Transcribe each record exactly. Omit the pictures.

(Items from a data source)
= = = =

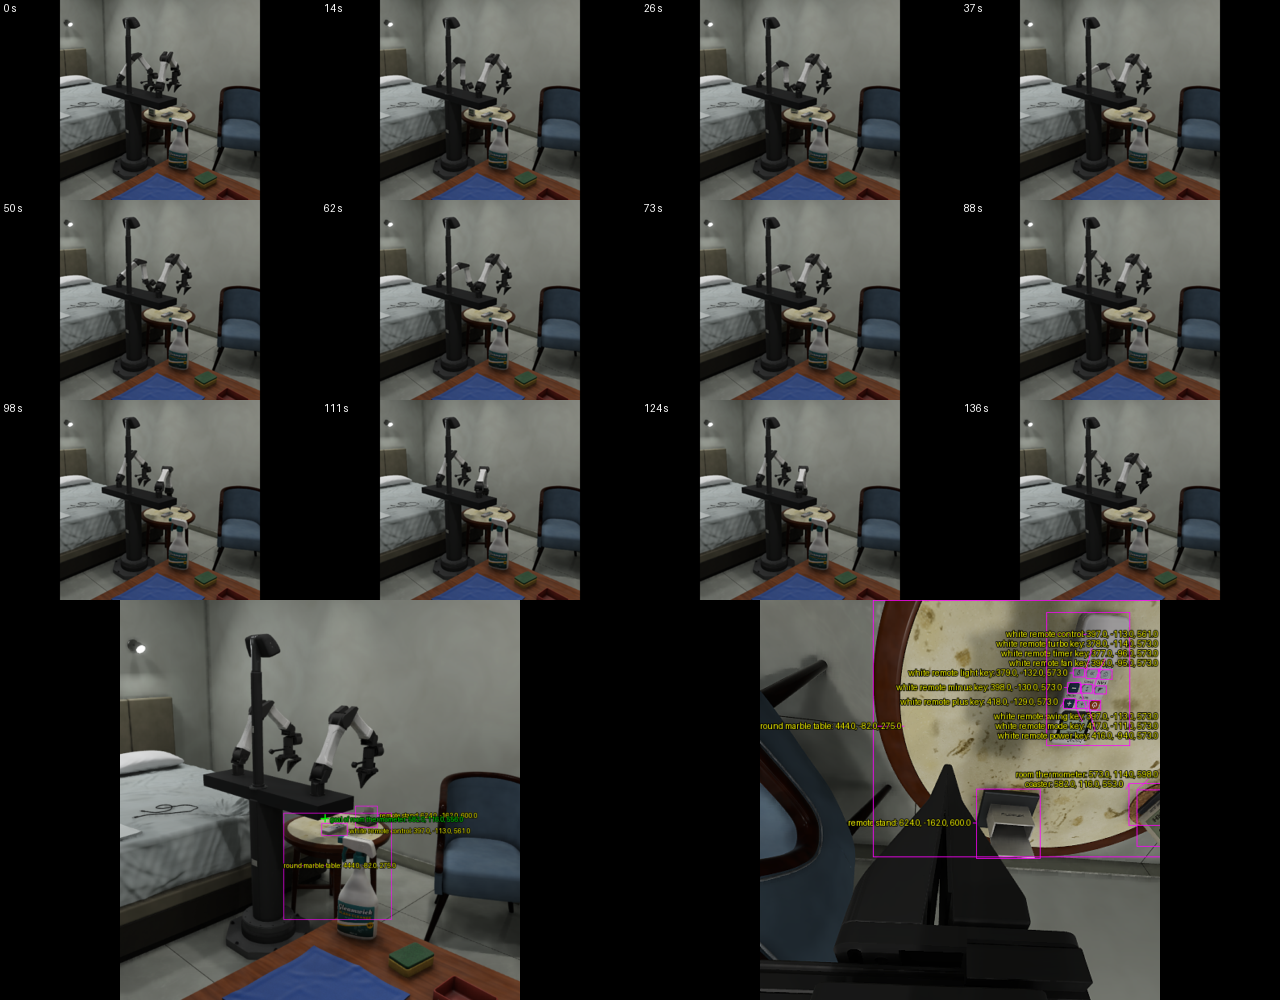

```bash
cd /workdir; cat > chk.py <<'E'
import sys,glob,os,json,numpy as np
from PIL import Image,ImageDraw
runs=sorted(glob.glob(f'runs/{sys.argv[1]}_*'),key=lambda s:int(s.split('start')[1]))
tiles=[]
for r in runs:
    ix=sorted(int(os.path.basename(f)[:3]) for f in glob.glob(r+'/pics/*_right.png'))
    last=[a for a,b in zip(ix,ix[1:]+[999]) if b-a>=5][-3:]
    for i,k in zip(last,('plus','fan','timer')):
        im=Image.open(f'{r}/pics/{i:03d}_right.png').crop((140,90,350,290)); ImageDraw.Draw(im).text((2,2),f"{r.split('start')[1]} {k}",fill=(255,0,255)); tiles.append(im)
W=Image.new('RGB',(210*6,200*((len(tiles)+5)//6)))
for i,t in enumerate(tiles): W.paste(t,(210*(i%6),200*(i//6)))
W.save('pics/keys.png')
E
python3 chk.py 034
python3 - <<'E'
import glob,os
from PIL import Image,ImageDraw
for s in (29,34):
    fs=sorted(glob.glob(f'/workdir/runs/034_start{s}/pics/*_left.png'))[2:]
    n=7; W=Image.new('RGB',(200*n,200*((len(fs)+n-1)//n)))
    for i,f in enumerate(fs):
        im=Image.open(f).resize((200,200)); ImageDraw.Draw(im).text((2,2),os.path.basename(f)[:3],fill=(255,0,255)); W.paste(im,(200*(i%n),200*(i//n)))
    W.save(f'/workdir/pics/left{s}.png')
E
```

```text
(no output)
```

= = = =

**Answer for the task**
```bash
cd /workdir; cat > chk.py <<'E'
import sys,glob,os,json,numpy as np
from PIL import Image,ImageDraw
runs=sorted(glob.glob(f'runs/{sys.argv[1]}_*'),key=lambda s:int(s.split('start')[1]))
tiles=[]
for r in runs:
    ix=sorted(int(os.path.basename(f)[:3]) for f in glob.glob(r+'/pics/*_right.png'))
    last=[a for a,b in zip(ix,ix[1:]+[999]) if b-a>=5][-3:]
    for i,k in zip(last,('plus','fan','timer')):
        im=Image.open(f'{r}/pics/{i:03d}_right.png').crop((140,90,350,290)); ImageDraw.Draw(im).text((2,2),f"{r.split('start')[1]} {k}",fill=(255,0,255)); tiles.append(im)
W=Image.new('RGB',(210*6,200*((len(tiles)+5)//6)))
for i,t in enumerate(tiles): W.paste(t,(210*(i%6),200*(i//6)))
W.save('pics/keys.png')
E
python3 chk.py 034
python3 - <<'E'
import glob,os
from PIL import Image,ImageDraw
for s in (29,34):
    fs=sorted(glob.glob(f'/workdir/runs/034_start{s}/pics/*_left.png'))[2:]
    n=7; W=Image.new('RGB',(200*n,200*((len(fs)+n-1)//n)))
    for i,f in enumerate(fs):
        im=Image.open(f).resize((200,200)); ImageDraw.Draw(im).text((2,2),os.path.basename(f)[:3],fill=(255,0,255)); W.paste(im,(200*(i%n),200*(i//n)))
    W.save(f'/workdir/pics/left{s}.png')
E
```

```text
(no output)
```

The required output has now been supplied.